His second annual report shows that the main reason applications are declined is credit rating. Either the company itself has a poor credit history, or the owner has a poor personal credit rating. But firms should understand that a poor credit score need not be the end of the road. Reviewers regularly came across situations where a customer applied for a loan but was turned down, yet with a little extra information provided by the customer during the appeal, the decision was overturned.

Better education and communication are key. There is a low level of awareness about credit checks, and banks and Credit Reference Agencies have joined forces to produce simple guidance explaining the role of ratings. Banks are encouraging managers to talk to customers early in the application process – but firms should also contact their banks to discuss their borrowing needs as early as possible. The good news is that, with better dialogue with their bank manager, businesses can often turn rejection into success.

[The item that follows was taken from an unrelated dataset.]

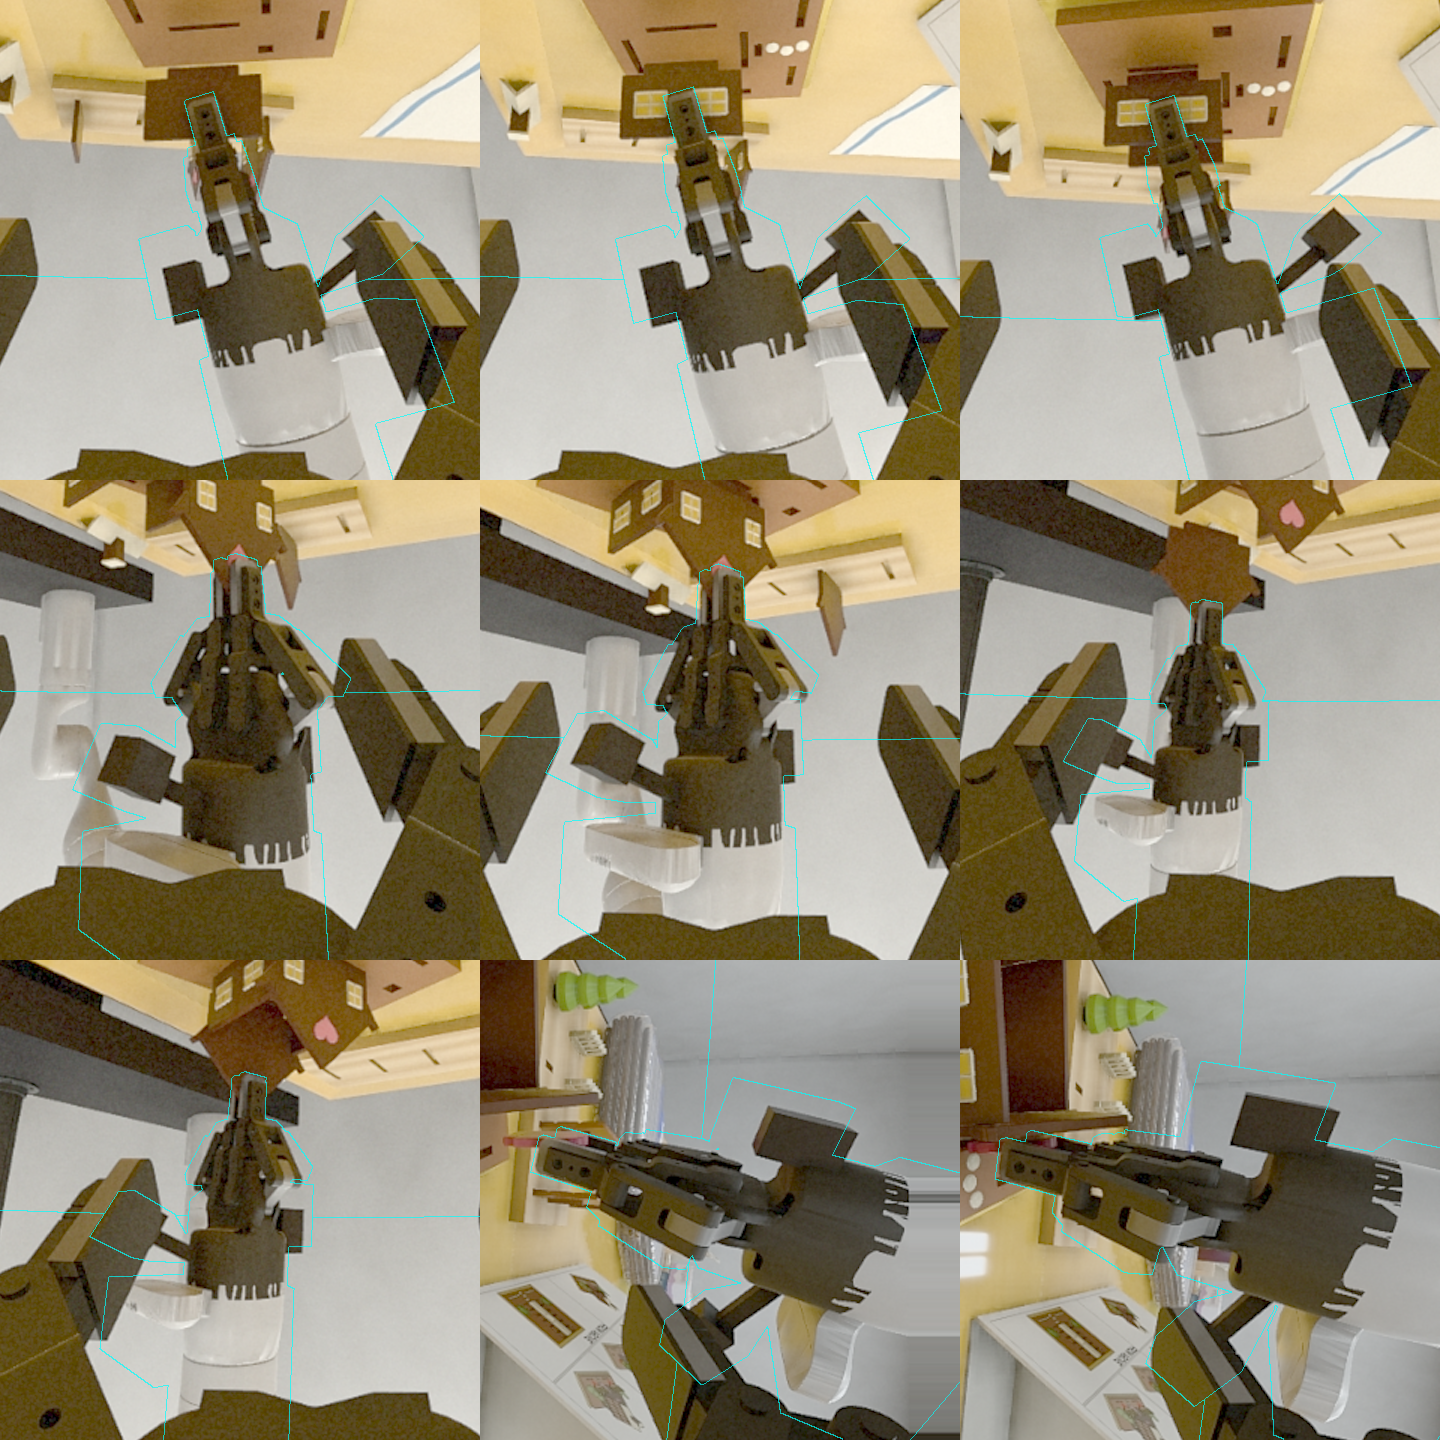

The appeals process doesn’t just help individual businesses get the lending decisions they want. It also helps banks understand why they sometimes get things wrong, and so can improve the process. For example, banks are looking at how “automated” decline decisions for borderline applications can be manually reviewed before a final decision is reached. These are positive steps in the right direction that are helping the total number of rejections to fall, yet there is more that needs to be done. The aim has to be to get each decision right first time – and for small firms to have confidence that when they go to their bank, they will be treated fairly.

Anthony Browne is chief executive of the British Bankers’ Association.